Monday, June 30, 2014

How NOT to Write a Twitter Pitch

One of the things I love most about Twitter is that there are certain days where you can pitch your book to certain people with just a tweet. Today, Authoress is hosting a pitch contest in which writers can tweet their MS with the hashtag #BLOGPITCH. (For more information on Authoress and her contest, click here.) I’m going to participate, but in order to do that, I have to write a pitch.

And I’m terrible at writing pitches.

If you read the beginning of my last post, you know I said I’ve never been good at writing short stories because I tend to be wordy. So, if short stories are hard, just image a tweet. Because a tweet for this contest can only be 140 characters, minus the hashtag, which puts it at 129 characters (because of the space between the hashtag and the rest of the tweet).
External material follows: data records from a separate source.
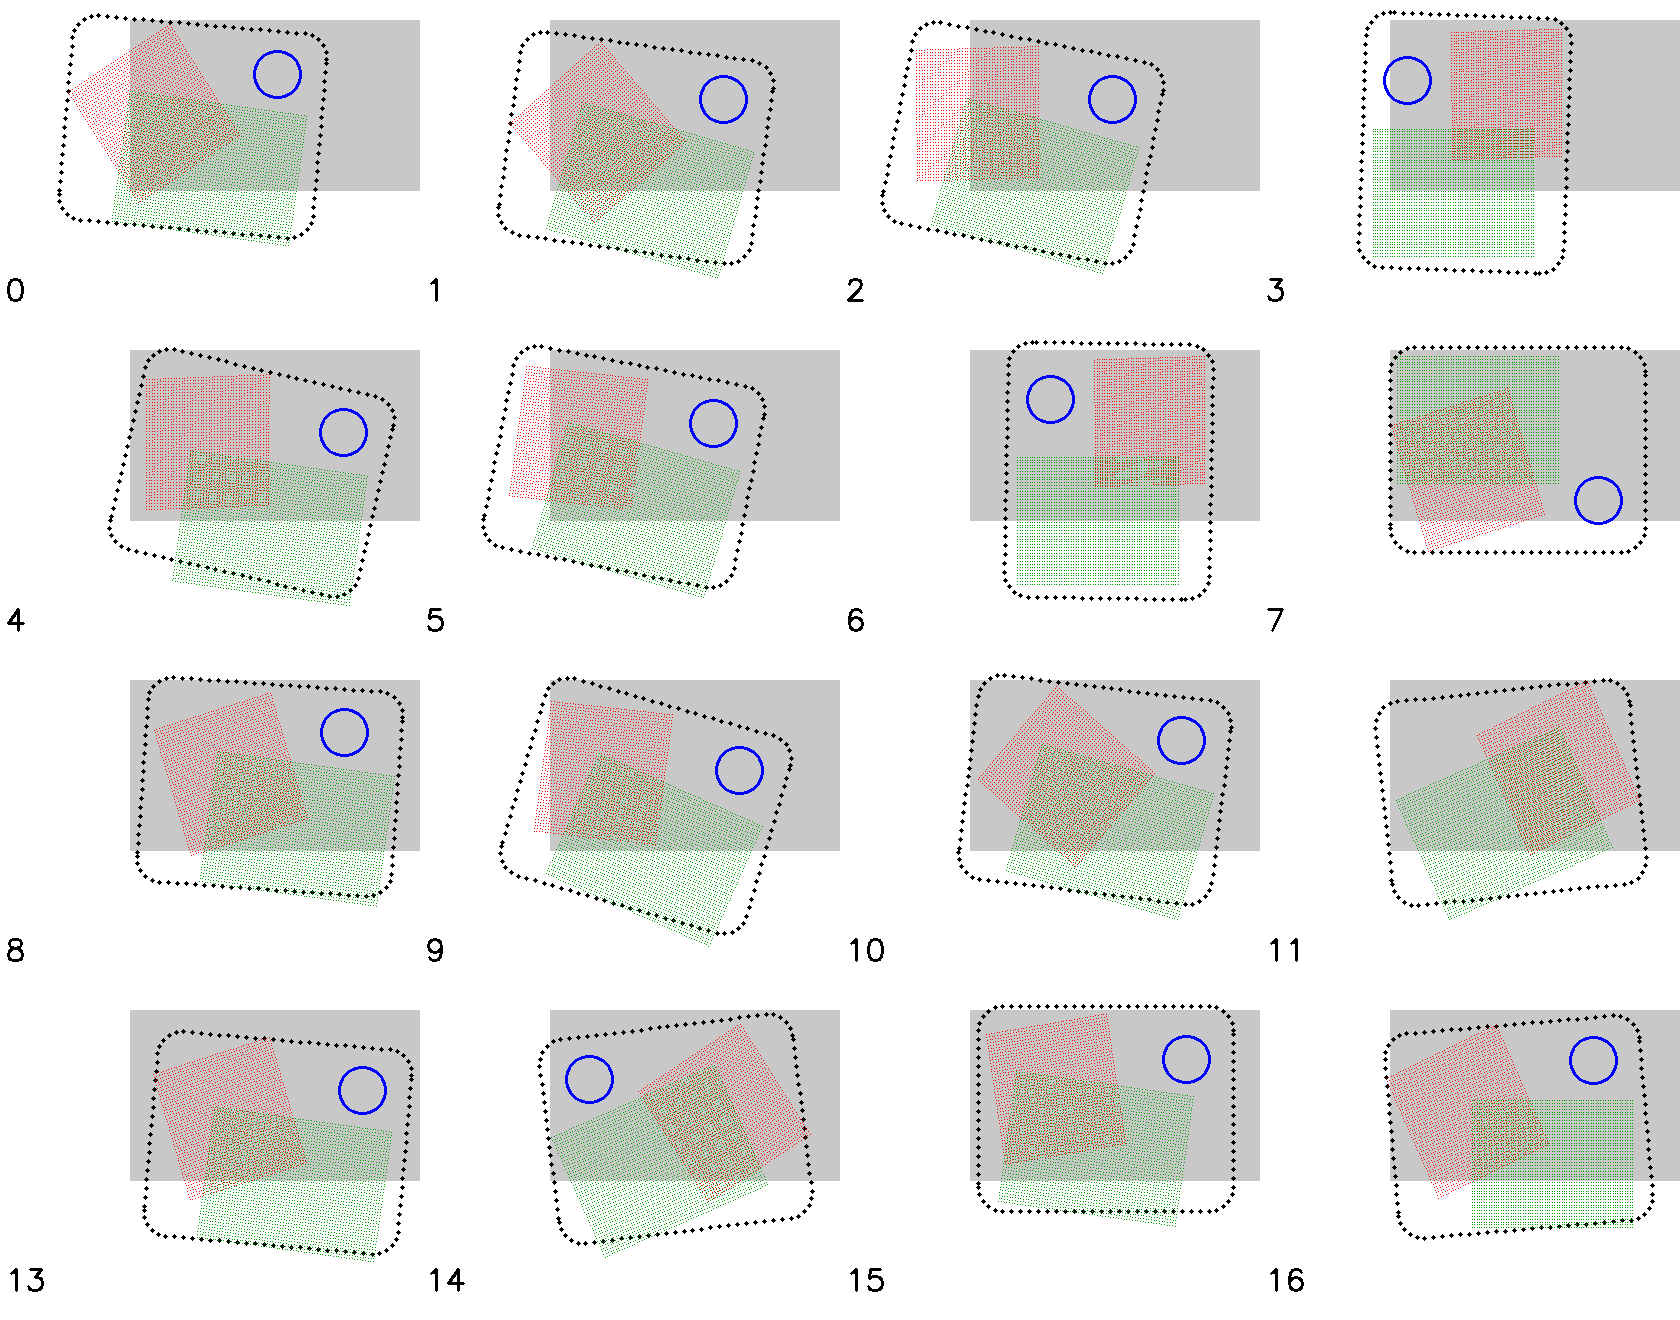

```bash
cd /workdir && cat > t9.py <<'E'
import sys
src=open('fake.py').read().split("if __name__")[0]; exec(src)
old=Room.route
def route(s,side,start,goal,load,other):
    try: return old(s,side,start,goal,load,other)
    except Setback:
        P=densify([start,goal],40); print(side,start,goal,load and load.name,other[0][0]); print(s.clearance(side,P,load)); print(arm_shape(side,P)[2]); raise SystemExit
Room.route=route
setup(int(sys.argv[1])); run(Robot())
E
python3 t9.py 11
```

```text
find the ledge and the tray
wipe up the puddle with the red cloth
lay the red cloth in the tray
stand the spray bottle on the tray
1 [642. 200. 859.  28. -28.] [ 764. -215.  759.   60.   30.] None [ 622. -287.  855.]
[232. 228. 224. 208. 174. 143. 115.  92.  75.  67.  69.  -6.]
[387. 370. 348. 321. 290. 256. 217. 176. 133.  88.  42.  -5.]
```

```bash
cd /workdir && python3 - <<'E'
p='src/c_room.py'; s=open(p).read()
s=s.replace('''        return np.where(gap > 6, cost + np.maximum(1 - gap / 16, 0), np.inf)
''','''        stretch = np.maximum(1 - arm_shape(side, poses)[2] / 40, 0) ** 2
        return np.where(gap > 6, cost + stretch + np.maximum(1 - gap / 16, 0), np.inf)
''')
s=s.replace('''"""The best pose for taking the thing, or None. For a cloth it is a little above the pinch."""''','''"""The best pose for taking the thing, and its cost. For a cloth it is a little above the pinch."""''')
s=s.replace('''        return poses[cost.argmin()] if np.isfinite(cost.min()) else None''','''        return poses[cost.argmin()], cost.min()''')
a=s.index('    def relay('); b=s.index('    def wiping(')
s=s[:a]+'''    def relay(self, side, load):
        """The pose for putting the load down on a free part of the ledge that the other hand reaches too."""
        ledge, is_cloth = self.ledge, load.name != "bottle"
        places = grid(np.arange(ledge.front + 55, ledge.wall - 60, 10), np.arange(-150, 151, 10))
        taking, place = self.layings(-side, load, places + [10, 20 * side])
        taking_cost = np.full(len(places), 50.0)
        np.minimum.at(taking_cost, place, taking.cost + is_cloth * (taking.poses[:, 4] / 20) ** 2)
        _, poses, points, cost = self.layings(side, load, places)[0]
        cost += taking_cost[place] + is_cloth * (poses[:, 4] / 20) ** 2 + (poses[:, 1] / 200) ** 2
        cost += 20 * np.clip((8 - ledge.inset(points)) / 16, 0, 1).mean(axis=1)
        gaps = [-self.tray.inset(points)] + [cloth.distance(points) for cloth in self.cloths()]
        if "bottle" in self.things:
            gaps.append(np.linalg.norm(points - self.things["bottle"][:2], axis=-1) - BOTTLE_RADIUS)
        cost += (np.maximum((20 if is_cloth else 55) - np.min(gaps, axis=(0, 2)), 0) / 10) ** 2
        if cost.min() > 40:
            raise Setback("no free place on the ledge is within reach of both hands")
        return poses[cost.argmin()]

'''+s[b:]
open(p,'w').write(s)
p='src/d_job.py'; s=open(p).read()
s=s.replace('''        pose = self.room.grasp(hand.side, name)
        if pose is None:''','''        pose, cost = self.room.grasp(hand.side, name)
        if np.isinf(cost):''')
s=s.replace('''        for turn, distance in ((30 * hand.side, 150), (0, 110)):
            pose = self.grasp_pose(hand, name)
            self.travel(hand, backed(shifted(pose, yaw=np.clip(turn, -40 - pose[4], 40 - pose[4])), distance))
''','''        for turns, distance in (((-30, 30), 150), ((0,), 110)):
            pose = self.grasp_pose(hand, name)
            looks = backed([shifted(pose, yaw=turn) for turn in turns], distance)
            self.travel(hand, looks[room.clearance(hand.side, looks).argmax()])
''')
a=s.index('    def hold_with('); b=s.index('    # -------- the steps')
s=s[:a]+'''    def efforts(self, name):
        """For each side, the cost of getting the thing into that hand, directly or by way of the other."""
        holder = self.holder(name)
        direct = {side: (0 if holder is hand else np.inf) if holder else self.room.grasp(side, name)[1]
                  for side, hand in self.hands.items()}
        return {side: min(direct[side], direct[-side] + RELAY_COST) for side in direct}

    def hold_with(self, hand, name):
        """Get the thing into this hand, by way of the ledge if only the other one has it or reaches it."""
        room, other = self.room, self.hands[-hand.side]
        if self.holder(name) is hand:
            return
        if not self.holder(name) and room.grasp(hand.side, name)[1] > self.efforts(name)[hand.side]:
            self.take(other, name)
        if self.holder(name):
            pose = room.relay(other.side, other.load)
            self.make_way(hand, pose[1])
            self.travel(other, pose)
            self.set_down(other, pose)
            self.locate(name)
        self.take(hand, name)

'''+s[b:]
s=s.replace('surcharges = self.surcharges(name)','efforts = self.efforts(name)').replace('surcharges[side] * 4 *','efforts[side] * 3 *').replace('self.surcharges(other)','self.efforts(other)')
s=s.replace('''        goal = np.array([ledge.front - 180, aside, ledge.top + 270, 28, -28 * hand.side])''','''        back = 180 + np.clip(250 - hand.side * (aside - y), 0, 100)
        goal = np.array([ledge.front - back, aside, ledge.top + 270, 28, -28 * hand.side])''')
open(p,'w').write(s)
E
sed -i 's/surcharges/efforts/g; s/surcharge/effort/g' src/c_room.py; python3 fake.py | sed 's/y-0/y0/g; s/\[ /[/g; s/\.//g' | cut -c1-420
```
So, with 129 characters, I’ll have to catch Authoress’s attention. Which is pretty funny for wordy me.

Not that I was going to let a mere 129 characters stop me. I knew that a pitch must include three things: the main characters, the conflict, and the stakes. So I turned on my MS playlist and gave it a shot:

For seventeen-year-old Emma, finding out why Alex is a ghost & fixing the problem would be so much easier if she didn’t have a huge crush on him…& if he was actually dead. #BLOGPITCH

For starters, the thing was 42 characters too long. Let me emphasize that: 42 CHARACTERS TOO LONG. Feel free to laugh, because I did. For another, it didn’t exactly include the stakes. Yeah, okay, NOT GOOD. But I gave it another shot:

Emma’s sure it’d be a lot easier to find out why Alex is a ghost if she didn’t have a huge crush on him…and if he was actually dead. #BLOGPITCH

Well, that pitch was only 3 characters too long, but still didn’t include the stakes. So I dug deep, gave it a few more attempts, and finally came up with this:

Only Emma knows hot classmate Alex isn’t dead…but going ghost will kill him if they can’t find out why it happened & fix it. #BLOGPITCH

I thought this one rocked. It had 5 characters to spare, included the main characters (Emma & Alex), the conflict (Alex is a ghost and they have to find out why), and the stakes (being a ghost will kill Alex if they don’t fix it). So I sent it off to two of my critique partners.

The first said it was great. The second pointed out a problem. Yes, in my MS, I explain the whole going ghost thing and it makes sense in the context of the story, but anyone who reads the tweet but hasn’t read the MS will be like WTF??? So my critique partner sent me a suggestion to get around the going ghost thing:

Everyone noticed Alex, until an accident turned him into a ghost. Now only nerdy Emma can see him, and help him turn back. #BLOGPITCH

I liked it. But while it fit in a tweet (with 7 characters to spare), I wasn’t sure it included the stakes (that this will kill Alex if they don’t fix it). So I took my CP’s suggestion and worked with it more. I came up with this:

After an accident turns popular classmate Alex into a “ghost,” only outcast Emma can see him & help him before it kills him. #BLOGPITCH

Now, this one fit the character requirements with 5 to spare. But I still wasn’t in love with it. For one thing, I struggled with the comma. Yes, it was supposed to go inside the quotation marks, I thought, but I Googled it just to be sure. I also wasn’t in love with the him, him, him…but I didn’t quite know how to fix that. Also, the it that’s the third word from the end, I wasn’t sure it was clear was that it was. Not that this one was BAD, I just wasn’t sure it was good enough.


For now, my pitch stands at this, but I plan to stalk the hashtag until this evening and see what others are pitching. I hope to borrow ideas from them on how to actually write a pitch because, as you can see, it’s definitely not my strong suit. If nothing else, I’ll go with this pitch, calling it my best shot at getting into this contest. I’ll also hope that with more characters (aka words) allowed in a query, I’ll be able to get an agent’s attention someday.